While White agreed that Nowland was small in stature, when asked if she was weak, he said he “wouldn’t be able to give an answer.”

On the video, White can be heard repeatedly asking Nowland to put the knife on the table. After she refused and stood up, with one hand on the walker, White pulled out his Taser.

“You see this?” White asked her. “This is a Taser. Drop it now,” he said, referring to the knife. Then after a few more appeals, he warned her “you’re gonna get tased.”

After more warnings, White can be heard saying, “Nah, bugger it” and deployed the Taser.

The court heard White had the Taser pointed at Nowland, its light shining in her eyes, for one minute before he used it.

Asked what he meant by “Nah, bugger it,” and if it was a sign he was “fed up” and had abandoned attempts to resolve the issue, he disagreed.

“I was going to be firing a Taser at a 95-year-old. I felt it was my only option at the time to ensure a safe resolution of the incident,” he said.

“I completely understand it was going to cause her some sort of, you know, injury and pain, but I felt that the risk had elevated to the point that, you know, it required a resolution, and it’s not our job to shy away from these types of incidents,” White said.

“I was not going to essentially gamble on the risk of having her out in the corridor,” he added.

In summing up, Crown Prosecutor Brett Hatfield pointed to contradictions in White’s testimony as he tried to justify his actions in deploying the Taser.

“Answers were malleable and changing, even within a few questions,” he said, while also describing some of White’s responses as “evasive and unpersuasive.”

“This was not a mere breach of the standard of care,” said Hatfield. “This was such an utterly unnecessary and obviously excessive use of force on Mrs.

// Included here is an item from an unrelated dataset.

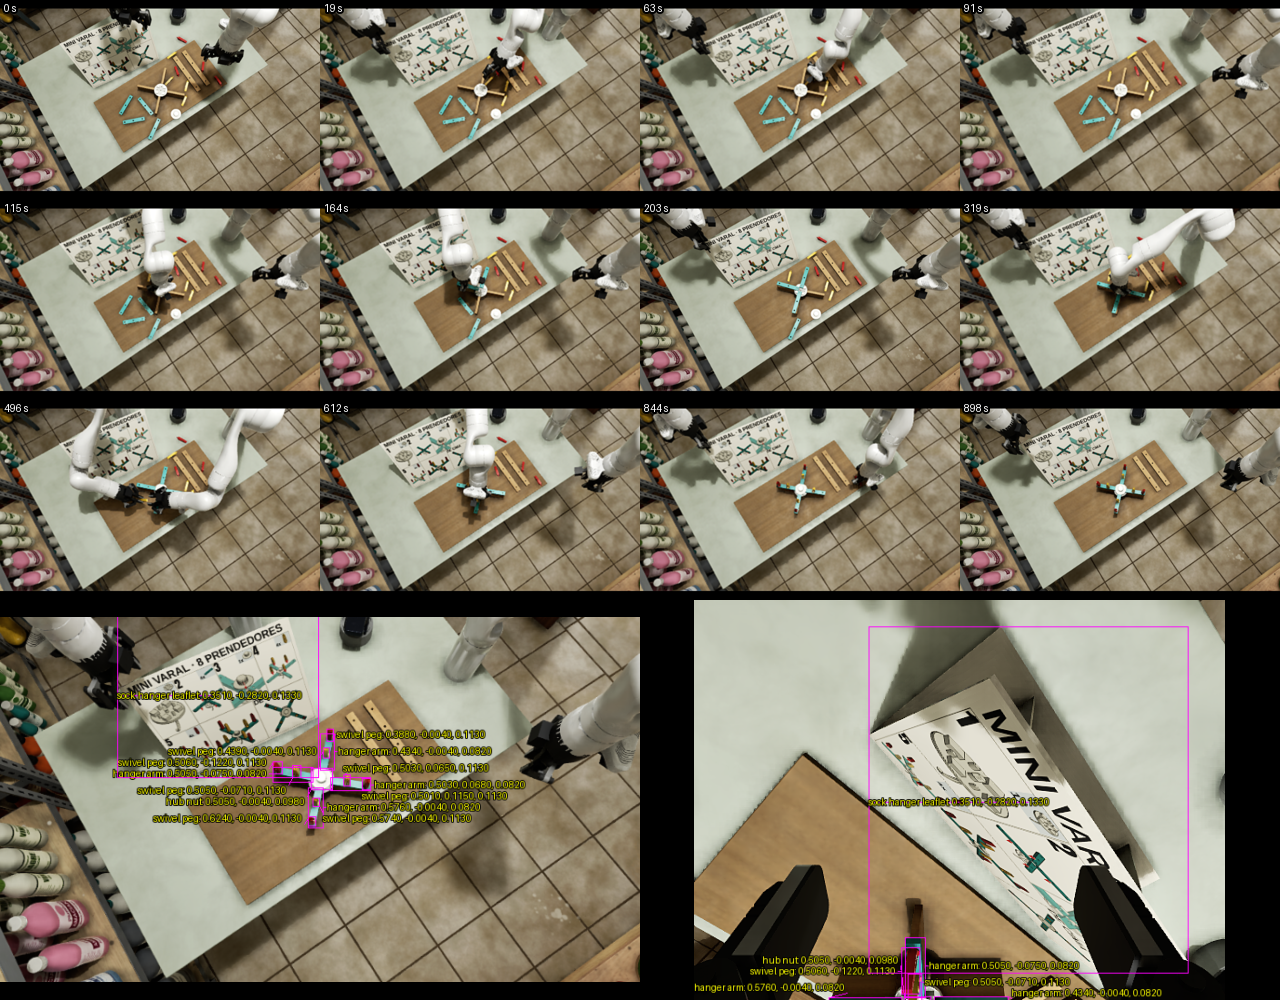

Nowland that it warrants punishment for manslaughter,” he said.

In a judgment published Friday, Justice Ian Harrison said the case was unlike any other he’d confronted in his career, because White did not act out of the typical motivations people have for inflicting harm, such as anger, malice or revenge.

Instead, Nowland’s death was the result of the police officer’s failure to recognize that he was not confronted with a serious threat, he added.

“It was no more and no less than an error of judgment with fatal consequences,” Harrison wrote.

White has been suspended from the NSW Police force without pay and remains free on bail before a sentencing hearing next year that may see him imprisoned.

Harrison wrote that he needed to assess the risks of other inmates targeting White as a convicted police officer.

In a statement released Friday, Nowland’s family said they were “disappointed” White wasn’t in custody, and were “struggling to understand” why he was able to move freely in the community despite having been found guilty of manslaughter.

This story has been updated with additional information.